Health Officials Stress Importance of Influenza Vaccine as Flu Season Looms Ahead

The CDC says they have developed a test that will check for seasonal flu viruses, and the virus that causes COVID-19. 

DULUTH, Minn.- While the COVID-19 pandemic has been the most prominent public health concern since march, each winter brings a new flu season. Which is why officials are urging people to get vaccinated.

“Now is the time to get it,” stressed Diane Seiloff, Adult Services Coordinator for St.
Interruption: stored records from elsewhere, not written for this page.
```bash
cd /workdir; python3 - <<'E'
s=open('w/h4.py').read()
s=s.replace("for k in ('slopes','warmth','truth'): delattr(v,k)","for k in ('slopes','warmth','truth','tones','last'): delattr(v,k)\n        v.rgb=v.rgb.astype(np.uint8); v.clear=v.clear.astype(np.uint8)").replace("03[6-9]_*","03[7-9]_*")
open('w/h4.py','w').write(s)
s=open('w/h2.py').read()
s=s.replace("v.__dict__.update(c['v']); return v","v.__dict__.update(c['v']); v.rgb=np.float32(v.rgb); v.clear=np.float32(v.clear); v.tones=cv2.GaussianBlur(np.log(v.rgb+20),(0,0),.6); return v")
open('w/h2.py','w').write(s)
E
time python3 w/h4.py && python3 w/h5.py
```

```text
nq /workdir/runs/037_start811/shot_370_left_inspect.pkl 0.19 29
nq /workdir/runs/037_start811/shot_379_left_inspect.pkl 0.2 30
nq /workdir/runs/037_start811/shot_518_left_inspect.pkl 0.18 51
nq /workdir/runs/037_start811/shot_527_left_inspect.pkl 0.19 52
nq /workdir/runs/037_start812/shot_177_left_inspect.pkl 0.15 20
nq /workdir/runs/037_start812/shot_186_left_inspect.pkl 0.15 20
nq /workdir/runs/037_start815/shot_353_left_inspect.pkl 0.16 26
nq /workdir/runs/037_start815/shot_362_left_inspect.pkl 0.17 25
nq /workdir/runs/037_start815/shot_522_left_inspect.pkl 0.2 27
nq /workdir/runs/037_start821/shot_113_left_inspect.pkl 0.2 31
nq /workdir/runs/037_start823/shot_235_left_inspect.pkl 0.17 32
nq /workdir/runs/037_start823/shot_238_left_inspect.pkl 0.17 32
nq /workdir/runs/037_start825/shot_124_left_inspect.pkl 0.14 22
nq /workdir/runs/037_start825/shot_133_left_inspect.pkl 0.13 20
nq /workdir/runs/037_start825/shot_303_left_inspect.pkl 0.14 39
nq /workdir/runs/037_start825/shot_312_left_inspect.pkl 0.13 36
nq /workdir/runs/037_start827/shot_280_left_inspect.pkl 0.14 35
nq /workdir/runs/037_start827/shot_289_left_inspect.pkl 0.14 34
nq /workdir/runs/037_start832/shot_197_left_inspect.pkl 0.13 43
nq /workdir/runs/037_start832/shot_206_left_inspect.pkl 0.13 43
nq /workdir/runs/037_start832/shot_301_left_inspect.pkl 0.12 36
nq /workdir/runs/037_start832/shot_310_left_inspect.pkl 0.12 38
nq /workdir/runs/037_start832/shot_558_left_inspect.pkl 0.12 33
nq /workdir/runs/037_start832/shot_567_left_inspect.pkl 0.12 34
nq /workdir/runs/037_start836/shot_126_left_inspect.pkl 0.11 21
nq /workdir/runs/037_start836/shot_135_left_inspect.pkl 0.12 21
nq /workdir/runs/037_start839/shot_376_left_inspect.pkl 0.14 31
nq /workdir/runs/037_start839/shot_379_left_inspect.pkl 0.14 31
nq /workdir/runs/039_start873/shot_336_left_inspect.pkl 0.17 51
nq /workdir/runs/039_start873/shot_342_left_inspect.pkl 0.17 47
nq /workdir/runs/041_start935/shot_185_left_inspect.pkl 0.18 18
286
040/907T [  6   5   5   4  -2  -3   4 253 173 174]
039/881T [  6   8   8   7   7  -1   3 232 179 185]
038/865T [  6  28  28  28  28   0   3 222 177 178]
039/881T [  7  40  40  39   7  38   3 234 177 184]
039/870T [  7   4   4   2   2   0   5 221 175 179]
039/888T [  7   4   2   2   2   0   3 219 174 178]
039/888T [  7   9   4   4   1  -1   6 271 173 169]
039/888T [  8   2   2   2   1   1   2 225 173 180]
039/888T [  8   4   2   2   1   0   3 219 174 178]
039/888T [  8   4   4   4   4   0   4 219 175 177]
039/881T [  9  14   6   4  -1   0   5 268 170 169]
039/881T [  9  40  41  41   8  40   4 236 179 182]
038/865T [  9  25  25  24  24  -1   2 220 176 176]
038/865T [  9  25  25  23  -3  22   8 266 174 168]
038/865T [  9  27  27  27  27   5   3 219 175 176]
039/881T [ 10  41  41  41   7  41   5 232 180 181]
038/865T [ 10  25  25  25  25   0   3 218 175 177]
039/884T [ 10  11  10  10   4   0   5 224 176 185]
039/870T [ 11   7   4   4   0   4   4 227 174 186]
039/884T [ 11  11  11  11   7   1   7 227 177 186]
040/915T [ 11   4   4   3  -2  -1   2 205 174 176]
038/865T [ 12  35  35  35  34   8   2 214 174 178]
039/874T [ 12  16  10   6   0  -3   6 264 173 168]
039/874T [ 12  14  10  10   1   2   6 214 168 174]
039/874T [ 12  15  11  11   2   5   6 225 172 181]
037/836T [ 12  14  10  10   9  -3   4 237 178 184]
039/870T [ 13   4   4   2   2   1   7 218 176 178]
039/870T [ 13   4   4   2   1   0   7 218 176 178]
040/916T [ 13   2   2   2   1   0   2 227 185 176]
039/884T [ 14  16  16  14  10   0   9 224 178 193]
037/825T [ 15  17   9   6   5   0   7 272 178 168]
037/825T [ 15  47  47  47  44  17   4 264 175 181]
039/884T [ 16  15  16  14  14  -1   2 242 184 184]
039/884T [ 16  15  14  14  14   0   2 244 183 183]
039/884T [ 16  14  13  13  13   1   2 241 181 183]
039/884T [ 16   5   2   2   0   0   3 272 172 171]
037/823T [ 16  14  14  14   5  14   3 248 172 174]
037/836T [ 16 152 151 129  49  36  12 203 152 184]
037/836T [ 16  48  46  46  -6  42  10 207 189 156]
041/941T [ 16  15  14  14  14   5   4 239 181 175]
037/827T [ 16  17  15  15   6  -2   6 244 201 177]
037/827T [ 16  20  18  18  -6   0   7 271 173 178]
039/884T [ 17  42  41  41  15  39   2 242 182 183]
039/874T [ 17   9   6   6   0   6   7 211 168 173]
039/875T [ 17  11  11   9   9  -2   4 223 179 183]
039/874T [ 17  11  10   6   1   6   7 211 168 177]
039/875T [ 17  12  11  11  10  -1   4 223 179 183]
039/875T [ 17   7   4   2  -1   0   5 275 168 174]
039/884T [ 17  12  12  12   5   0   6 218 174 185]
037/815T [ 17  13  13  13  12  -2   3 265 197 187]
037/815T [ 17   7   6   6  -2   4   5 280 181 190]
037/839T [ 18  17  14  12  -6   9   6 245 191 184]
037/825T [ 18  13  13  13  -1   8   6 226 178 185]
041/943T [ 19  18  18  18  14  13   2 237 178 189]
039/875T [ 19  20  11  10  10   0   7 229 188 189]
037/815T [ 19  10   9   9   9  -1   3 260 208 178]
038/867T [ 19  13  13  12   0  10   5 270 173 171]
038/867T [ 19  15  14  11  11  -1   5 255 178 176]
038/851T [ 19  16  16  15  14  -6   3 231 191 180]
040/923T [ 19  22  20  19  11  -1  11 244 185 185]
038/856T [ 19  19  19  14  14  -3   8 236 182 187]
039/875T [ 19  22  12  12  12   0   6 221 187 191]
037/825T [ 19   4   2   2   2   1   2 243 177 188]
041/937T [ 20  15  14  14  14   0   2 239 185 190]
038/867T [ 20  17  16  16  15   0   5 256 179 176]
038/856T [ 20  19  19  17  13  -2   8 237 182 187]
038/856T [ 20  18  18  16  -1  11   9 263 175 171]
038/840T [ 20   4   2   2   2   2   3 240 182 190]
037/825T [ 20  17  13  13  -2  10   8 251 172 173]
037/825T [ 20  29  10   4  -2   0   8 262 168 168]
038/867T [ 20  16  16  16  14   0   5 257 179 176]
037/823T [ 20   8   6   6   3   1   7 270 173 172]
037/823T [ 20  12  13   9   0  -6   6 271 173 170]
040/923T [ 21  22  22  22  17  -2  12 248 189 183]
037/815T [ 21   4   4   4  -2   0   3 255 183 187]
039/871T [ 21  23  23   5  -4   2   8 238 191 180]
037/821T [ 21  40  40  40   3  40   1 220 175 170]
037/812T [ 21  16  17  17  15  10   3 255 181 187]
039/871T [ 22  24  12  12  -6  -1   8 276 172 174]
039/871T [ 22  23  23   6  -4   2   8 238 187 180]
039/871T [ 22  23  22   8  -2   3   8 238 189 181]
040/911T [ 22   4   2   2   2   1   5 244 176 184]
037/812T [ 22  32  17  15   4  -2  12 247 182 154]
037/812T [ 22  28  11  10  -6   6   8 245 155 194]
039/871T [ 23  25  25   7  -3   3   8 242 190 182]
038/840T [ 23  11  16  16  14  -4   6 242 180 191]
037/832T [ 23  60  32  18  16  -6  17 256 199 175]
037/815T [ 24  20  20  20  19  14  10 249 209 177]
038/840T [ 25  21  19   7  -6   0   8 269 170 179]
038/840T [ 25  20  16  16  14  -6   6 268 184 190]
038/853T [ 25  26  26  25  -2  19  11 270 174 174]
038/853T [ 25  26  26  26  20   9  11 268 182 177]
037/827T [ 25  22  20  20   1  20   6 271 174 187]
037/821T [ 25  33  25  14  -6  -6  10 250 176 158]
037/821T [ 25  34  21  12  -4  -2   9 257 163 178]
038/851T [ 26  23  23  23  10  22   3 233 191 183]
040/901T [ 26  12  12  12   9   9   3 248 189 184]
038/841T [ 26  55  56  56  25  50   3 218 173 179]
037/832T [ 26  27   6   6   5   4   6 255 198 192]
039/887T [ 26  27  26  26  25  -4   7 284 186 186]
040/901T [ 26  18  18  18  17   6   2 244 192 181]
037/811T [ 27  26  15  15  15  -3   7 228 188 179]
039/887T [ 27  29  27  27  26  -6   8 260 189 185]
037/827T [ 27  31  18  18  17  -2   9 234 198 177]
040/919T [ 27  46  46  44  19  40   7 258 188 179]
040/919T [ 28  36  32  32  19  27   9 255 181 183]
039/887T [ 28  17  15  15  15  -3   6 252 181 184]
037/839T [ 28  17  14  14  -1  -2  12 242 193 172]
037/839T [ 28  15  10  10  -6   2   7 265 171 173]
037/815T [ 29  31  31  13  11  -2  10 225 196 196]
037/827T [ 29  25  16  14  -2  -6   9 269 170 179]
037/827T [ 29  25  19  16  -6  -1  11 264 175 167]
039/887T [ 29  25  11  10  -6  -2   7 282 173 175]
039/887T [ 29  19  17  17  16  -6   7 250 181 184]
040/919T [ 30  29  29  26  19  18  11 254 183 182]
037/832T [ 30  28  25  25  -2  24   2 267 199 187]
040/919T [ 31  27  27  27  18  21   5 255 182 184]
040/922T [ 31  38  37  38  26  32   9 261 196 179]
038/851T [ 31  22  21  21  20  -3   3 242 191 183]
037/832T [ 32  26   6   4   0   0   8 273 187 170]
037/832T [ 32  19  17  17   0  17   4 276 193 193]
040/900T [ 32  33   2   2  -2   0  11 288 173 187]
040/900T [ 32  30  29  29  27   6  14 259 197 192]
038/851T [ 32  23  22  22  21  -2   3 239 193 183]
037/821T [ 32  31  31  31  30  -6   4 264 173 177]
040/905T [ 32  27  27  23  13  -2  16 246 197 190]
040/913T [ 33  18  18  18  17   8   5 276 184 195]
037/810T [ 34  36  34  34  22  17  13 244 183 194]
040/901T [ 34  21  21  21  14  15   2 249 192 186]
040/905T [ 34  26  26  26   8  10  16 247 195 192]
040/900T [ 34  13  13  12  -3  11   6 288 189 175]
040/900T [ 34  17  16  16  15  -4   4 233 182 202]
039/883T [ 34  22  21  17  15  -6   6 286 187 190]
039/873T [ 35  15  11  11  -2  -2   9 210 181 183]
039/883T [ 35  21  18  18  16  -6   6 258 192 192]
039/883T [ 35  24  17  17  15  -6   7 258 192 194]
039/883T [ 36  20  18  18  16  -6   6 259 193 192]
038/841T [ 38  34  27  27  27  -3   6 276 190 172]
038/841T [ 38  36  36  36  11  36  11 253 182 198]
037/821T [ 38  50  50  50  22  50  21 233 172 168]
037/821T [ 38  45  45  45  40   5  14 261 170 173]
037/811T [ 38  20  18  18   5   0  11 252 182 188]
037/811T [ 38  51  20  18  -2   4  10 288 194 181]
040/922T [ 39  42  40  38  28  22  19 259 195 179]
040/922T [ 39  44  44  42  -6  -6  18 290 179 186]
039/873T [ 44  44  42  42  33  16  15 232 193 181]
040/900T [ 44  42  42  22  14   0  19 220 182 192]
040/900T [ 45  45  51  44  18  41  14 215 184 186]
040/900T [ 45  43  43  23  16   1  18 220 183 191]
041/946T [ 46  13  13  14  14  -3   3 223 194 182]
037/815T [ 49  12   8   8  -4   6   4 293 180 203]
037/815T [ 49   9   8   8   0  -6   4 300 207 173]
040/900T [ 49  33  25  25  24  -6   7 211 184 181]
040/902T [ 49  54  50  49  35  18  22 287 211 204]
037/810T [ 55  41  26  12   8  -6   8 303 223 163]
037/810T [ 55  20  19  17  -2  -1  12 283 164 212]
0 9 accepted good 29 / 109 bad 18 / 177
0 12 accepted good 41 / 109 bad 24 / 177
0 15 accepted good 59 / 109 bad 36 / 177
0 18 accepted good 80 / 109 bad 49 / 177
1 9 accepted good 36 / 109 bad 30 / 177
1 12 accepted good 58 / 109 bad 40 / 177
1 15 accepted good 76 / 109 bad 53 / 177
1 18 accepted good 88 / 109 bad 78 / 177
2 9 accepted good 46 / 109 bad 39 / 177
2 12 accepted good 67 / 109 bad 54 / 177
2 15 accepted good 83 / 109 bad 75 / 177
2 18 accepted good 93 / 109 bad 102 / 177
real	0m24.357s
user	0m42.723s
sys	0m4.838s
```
Louis County Public Health.

Generally, flu symptoms include a fever, cough, sore throat, runny or stuffy nose, body aches, headache, chills and/or fatigue. “The symptoms are very similar between COVID and influenza,” Seiloff said.

While it is hard to tell those symptoms on your own, the Centers for Disease Control and Prevention (CDC) says they have developed a test that will check for A and B type seasonal flu viruses, and the virus that causes COVID-19.

The Food and Drug Administration has issued an Emergency Use Authorization for the test and initial kits were sent out last month, only for use at CDC-supported public health labs at state and local levels.

It will not replace the current COVID-19 test in use, just meant to streamline surveillance for flu and coronavirus.

Meanwhile, a flu shot will either eliminate or lessen flu symptoms. This in turn should keep people with flu symptoms out of hospitals which may already be dealing with an influx of COVID-19 patients this winter.

“With COVID we don’t want to overwhelm the healthcare system with influenza patients,” said Seiloff.

“We want people to get immunized so that they’re not going to the hospital with serious symptoms. Studies have shown that people that have gotten the flu shot may still get the flu however their symptoms are generally less severe,” she said.

Most pharmacies and clinics have the flu shot ready to go right now, Seiloff said, and those that may not will get them by November at the latest.

She said public health does not anticipate any type of shortage of the shot this flu season.